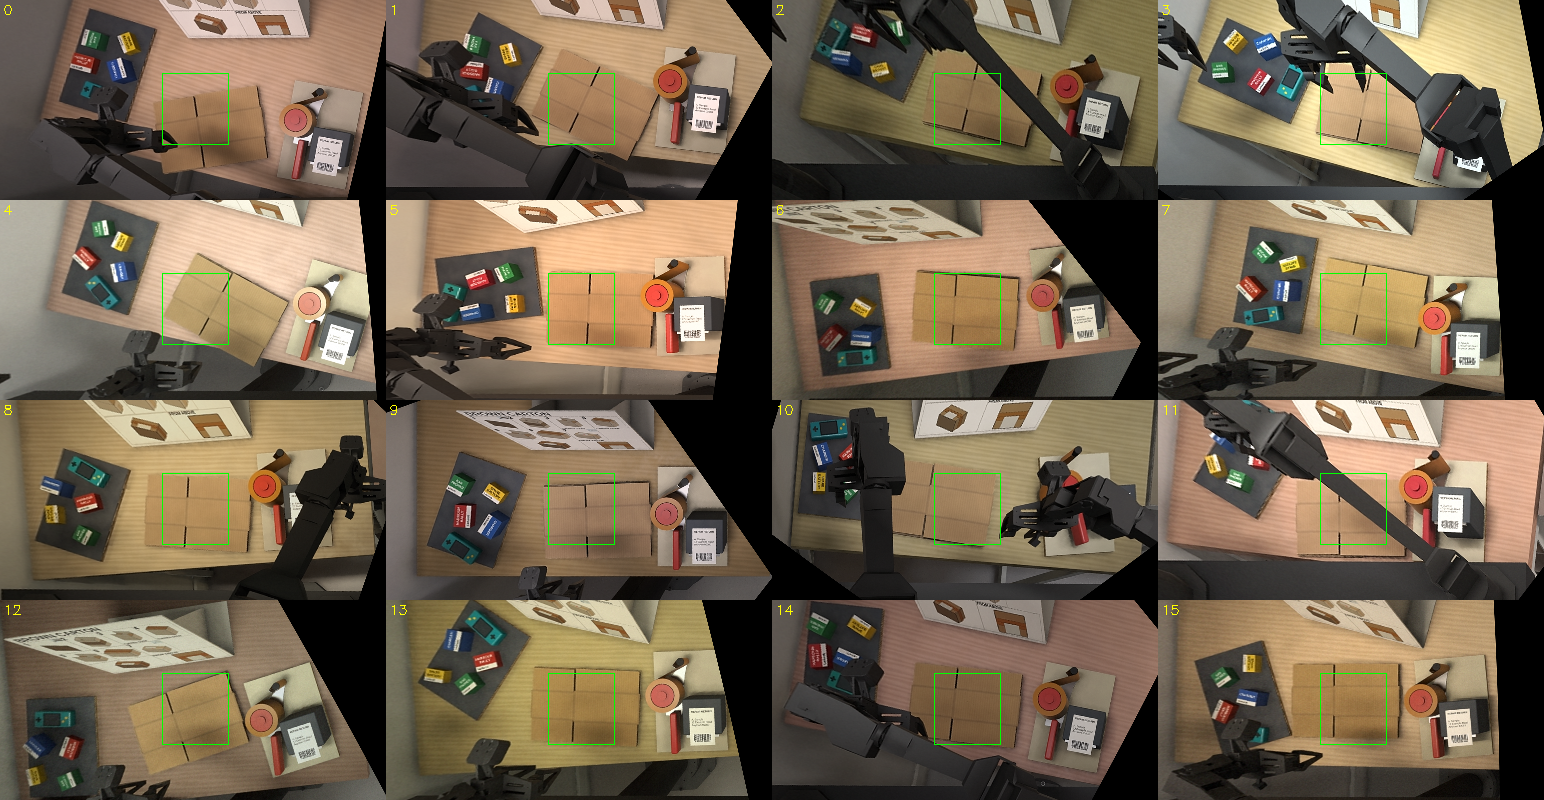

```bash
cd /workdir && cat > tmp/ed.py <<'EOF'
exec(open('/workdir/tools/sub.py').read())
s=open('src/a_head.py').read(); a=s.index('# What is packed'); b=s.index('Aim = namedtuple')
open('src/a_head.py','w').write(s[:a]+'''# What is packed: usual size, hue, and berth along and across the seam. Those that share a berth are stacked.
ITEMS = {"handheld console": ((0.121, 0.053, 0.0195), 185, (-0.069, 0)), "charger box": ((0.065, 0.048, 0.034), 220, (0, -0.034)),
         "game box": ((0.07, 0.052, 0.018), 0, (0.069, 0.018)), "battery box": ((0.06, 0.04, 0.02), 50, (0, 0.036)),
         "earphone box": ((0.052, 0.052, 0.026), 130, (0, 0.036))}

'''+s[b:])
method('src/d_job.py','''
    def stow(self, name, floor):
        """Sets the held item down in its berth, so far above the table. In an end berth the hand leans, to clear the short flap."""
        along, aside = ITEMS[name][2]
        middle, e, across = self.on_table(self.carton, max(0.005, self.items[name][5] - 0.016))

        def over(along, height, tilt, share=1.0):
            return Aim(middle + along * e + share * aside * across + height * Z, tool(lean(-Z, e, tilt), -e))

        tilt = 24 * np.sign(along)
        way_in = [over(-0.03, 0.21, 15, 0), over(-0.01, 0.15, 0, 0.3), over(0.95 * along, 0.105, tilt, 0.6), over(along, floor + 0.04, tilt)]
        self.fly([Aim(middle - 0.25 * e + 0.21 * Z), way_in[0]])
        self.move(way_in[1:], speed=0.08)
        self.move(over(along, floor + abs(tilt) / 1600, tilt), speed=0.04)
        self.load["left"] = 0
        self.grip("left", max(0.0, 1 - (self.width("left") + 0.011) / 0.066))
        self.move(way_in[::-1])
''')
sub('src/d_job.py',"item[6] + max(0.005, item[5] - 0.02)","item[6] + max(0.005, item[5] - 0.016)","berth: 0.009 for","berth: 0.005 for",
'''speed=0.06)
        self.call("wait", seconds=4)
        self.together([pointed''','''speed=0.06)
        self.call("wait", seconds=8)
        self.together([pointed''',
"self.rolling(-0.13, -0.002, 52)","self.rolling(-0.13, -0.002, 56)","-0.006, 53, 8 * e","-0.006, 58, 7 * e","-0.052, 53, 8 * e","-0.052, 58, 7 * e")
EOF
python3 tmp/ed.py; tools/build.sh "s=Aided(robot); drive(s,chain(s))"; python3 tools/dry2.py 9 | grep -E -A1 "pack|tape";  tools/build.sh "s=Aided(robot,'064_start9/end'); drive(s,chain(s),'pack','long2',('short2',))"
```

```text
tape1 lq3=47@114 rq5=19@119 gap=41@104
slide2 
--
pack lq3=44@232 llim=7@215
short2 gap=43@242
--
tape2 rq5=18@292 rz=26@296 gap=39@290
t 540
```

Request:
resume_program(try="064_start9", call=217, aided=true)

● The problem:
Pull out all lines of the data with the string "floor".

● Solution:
    def stow(self, name, floor):
        way_in = [over(-0.03, 0.21, 15, 0), over(-0.01, 0.15, 0, 0.3), over(0.95 * along, 0.105, tilt, 0.6), over(along, floor + 0.04, tilt)]
        self.move(over(along, floor + abs(tilt) / 1600, tilt), speed=0.04)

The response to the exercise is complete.